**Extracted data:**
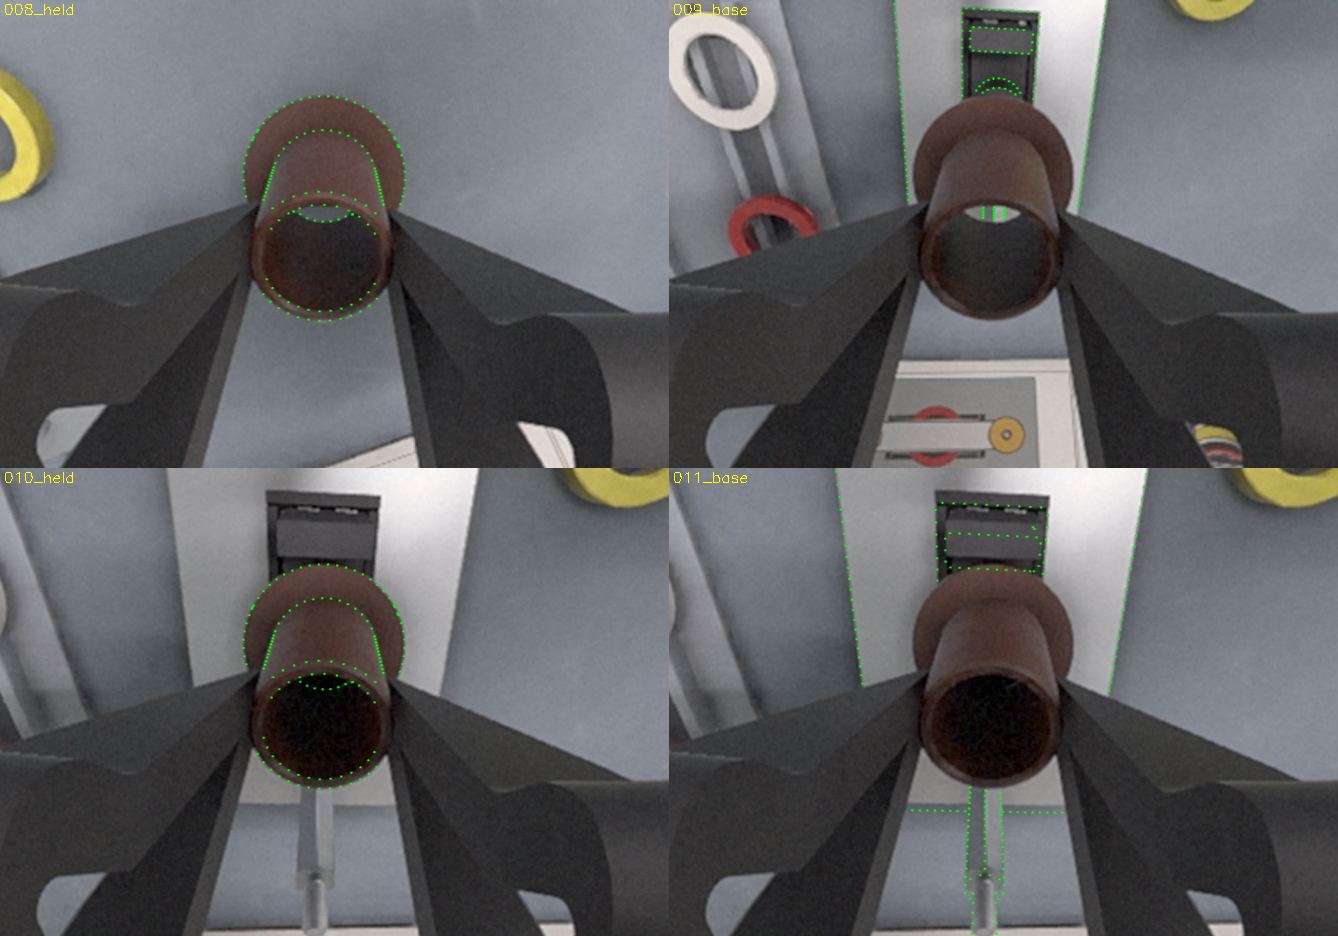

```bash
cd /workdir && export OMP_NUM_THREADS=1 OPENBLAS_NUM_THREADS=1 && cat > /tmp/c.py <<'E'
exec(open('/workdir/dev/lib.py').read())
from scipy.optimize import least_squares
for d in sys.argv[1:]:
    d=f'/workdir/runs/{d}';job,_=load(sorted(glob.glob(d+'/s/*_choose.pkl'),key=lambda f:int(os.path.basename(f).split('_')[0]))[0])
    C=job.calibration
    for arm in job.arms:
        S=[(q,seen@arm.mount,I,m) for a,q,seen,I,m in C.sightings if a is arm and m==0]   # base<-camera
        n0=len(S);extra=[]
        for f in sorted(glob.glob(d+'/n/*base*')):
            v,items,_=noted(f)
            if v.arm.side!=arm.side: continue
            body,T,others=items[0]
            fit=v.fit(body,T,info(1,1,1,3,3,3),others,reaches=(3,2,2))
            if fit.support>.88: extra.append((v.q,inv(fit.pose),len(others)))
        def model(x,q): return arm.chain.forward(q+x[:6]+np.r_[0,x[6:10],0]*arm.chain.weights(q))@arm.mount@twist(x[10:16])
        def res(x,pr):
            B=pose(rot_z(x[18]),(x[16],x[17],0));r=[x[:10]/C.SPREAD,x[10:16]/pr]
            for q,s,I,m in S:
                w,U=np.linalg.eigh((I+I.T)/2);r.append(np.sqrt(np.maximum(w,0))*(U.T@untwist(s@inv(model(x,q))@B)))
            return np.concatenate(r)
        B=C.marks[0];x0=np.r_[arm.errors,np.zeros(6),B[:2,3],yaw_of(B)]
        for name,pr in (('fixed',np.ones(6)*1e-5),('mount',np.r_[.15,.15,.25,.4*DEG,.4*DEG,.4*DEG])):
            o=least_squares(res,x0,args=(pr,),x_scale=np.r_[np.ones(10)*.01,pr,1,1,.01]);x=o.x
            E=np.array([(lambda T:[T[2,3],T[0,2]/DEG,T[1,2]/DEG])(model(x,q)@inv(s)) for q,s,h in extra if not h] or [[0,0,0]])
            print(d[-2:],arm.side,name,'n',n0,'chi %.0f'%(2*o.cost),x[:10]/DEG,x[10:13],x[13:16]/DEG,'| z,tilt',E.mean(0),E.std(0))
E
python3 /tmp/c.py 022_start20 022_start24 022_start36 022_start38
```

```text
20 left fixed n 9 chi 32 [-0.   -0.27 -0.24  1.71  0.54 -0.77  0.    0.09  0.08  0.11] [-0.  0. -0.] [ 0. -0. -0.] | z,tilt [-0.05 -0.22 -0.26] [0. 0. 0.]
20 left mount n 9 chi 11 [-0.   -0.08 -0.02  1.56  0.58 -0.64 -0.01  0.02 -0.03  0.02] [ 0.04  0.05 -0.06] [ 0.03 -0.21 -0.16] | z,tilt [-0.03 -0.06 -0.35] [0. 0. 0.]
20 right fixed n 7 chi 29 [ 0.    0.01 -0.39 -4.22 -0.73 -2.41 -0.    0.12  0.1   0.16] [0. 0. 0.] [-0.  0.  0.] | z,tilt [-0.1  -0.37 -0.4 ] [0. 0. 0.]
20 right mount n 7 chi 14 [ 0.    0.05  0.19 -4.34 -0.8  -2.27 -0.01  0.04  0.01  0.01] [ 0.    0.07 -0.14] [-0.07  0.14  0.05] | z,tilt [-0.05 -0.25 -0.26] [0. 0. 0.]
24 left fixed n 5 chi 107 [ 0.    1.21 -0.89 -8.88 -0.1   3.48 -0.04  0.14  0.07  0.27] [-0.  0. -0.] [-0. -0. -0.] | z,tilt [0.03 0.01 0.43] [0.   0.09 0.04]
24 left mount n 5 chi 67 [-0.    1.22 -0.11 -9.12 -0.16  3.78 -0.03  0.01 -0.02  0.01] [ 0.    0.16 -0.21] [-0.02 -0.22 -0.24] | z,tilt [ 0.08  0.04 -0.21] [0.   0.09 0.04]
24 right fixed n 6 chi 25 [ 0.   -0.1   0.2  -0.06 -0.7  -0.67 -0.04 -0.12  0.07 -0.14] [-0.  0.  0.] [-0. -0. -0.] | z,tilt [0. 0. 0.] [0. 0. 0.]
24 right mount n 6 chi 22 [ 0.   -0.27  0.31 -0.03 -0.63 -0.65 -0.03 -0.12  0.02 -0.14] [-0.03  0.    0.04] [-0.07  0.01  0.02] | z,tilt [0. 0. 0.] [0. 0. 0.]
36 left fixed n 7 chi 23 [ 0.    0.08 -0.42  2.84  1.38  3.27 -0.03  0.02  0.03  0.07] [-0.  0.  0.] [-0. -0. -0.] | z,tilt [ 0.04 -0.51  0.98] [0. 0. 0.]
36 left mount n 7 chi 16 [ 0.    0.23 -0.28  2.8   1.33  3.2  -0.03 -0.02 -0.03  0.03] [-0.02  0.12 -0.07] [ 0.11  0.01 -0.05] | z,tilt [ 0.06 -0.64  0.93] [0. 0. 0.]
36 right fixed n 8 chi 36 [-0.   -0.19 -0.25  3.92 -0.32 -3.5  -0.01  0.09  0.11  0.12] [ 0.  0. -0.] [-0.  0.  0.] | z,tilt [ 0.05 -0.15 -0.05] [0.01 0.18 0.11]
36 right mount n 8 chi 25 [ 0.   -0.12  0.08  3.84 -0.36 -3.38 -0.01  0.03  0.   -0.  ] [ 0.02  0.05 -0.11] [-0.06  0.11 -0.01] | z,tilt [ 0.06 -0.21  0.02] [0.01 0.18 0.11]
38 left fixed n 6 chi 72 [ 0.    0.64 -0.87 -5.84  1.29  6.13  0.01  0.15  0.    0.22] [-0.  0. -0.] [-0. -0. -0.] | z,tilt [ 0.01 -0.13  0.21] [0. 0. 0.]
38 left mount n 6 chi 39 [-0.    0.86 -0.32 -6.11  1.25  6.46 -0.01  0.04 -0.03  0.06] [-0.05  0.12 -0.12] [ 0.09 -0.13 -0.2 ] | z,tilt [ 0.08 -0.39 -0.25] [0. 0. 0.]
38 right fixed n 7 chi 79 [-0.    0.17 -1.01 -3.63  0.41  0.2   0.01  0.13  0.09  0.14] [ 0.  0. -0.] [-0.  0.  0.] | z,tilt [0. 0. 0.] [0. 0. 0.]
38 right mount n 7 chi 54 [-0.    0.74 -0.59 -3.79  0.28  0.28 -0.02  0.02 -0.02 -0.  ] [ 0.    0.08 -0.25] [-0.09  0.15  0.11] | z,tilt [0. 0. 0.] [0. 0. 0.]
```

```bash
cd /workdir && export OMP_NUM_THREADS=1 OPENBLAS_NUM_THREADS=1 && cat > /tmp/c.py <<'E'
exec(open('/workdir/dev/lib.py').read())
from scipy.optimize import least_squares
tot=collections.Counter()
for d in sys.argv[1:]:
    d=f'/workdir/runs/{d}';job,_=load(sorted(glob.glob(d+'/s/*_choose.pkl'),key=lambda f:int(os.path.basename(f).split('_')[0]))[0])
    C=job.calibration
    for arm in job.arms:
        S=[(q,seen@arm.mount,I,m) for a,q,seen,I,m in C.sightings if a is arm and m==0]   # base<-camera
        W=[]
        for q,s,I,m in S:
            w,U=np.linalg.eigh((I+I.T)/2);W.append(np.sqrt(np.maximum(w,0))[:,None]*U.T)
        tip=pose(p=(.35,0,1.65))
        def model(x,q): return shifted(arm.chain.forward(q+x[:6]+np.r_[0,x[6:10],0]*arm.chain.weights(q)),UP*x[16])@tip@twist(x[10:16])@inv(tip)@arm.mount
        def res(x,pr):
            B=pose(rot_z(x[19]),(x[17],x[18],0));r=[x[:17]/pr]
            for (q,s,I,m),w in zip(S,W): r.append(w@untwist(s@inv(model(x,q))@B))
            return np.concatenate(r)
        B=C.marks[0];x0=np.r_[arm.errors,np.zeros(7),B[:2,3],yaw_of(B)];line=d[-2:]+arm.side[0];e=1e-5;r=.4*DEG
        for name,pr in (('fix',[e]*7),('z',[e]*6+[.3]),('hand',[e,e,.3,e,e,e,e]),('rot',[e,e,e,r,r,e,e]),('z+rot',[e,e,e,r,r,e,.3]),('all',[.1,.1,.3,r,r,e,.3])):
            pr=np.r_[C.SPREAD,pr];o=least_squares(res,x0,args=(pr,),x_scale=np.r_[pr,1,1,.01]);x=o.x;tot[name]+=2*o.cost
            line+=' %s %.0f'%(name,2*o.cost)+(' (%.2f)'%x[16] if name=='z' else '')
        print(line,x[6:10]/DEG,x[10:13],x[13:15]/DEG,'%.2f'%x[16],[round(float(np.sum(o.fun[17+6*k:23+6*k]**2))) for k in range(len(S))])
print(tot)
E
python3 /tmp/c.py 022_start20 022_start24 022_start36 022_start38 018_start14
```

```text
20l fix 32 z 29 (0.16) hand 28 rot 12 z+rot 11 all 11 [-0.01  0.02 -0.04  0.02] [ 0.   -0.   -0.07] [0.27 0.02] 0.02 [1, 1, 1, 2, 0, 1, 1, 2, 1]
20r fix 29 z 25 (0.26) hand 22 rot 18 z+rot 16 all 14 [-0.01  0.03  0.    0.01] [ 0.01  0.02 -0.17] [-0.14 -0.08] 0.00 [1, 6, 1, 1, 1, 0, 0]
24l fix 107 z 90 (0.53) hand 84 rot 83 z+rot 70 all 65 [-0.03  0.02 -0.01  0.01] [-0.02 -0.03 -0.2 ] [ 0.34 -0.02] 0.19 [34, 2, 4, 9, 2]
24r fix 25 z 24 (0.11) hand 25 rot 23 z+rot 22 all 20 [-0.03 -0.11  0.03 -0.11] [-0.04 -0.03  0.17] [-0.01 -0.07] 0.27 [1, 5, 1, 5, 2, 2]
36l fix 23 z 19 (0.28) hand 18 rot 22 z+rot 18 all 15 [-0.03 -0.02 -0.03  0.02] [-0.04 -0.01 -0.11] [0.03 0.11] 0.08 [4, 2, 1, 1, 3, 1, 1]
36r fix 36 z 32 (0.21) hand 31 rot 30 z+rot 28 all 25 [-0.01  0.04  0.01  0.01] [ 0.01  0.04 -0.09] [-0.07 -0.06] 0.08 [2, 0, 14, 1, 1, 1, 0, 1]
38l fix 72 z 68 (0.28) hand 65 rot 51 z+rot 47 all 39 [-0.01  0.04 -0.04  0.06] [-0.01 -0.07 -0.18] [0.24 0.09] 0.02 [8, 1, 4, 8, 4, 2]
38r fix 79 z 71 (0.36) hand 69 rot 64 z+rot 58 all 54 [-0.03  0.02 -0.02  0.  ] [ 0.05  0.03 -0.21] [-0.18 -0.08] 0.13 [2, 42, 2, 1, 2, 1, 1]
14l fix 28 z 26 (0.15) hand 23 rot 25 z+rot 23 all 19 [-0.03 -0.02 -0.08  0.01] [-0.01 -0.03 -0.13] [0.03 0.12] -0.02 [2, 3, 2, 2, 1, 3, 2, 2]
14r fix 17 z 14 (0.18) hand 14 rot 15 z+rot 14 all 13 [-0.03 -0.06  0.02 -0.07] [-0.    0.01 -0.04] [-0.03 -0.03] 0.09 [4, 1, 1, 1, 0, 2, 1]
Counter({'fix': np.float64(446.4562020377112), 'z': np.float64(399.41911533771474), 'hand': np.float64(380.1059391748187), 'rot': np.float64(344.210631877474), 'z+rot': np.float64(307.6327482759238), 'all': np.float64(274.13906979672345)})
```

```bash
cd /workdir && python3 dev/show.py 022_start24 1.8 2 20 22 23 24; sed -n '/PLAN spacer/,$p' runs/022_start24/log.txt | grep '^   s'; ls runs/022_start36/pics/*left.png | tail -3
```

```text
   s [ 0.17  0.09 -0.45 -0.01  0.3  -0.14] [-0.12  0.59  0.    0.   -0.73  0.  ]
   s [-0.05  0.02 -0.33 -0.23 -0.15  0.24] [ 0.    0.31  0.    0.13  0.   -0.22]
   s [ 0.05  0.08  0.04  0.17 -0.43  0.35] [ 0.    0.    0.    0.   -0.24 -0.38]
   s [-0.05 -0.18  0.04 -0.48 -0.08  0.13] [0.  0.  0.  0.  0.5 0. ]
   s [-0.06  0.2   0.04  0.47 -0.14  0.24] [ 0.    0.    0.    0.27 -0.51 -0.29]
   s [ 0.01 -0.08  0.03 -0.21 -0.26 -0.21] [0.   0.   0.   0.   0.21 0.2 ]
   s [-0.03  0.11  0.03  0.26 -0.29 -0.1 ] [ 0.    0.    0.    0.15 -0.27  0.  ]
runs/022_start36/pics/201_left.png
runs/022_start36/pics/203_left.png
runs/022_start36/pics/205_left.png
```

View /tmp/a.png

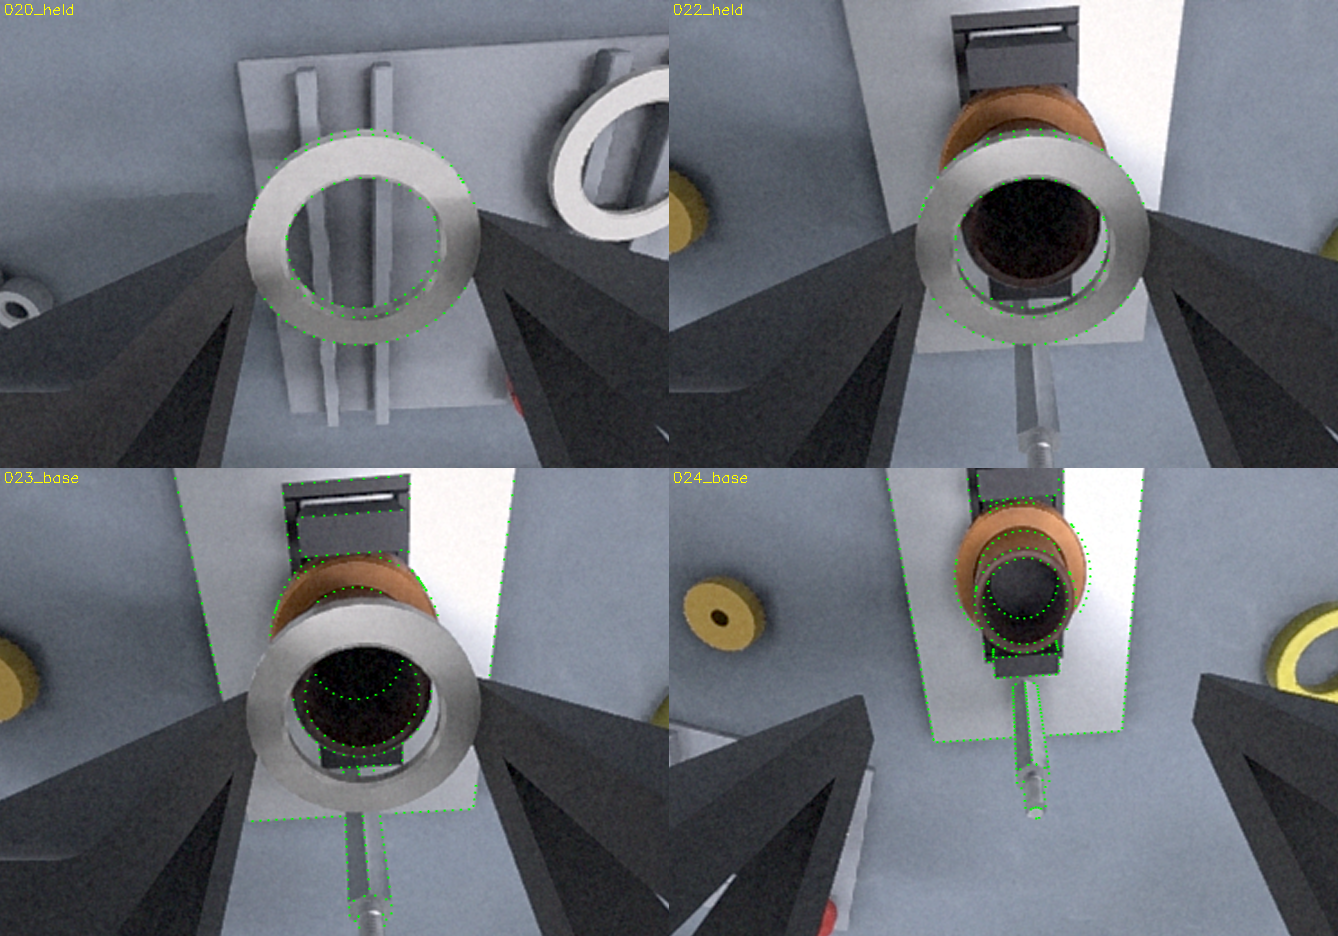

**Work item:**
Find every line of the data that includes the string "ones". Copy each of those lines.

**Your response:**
        for name,pr in (('fixed',np.ones(6)*1e-5),('mount',np.r_[.15,.15,.25,.4*DEG,.4*DEG,.4*DEG])):
            o=least_squares(res,x0,args=(pr,),x_scale=np.r_[np.ones(10)*.01,pr,1,1,.01]);x=o.x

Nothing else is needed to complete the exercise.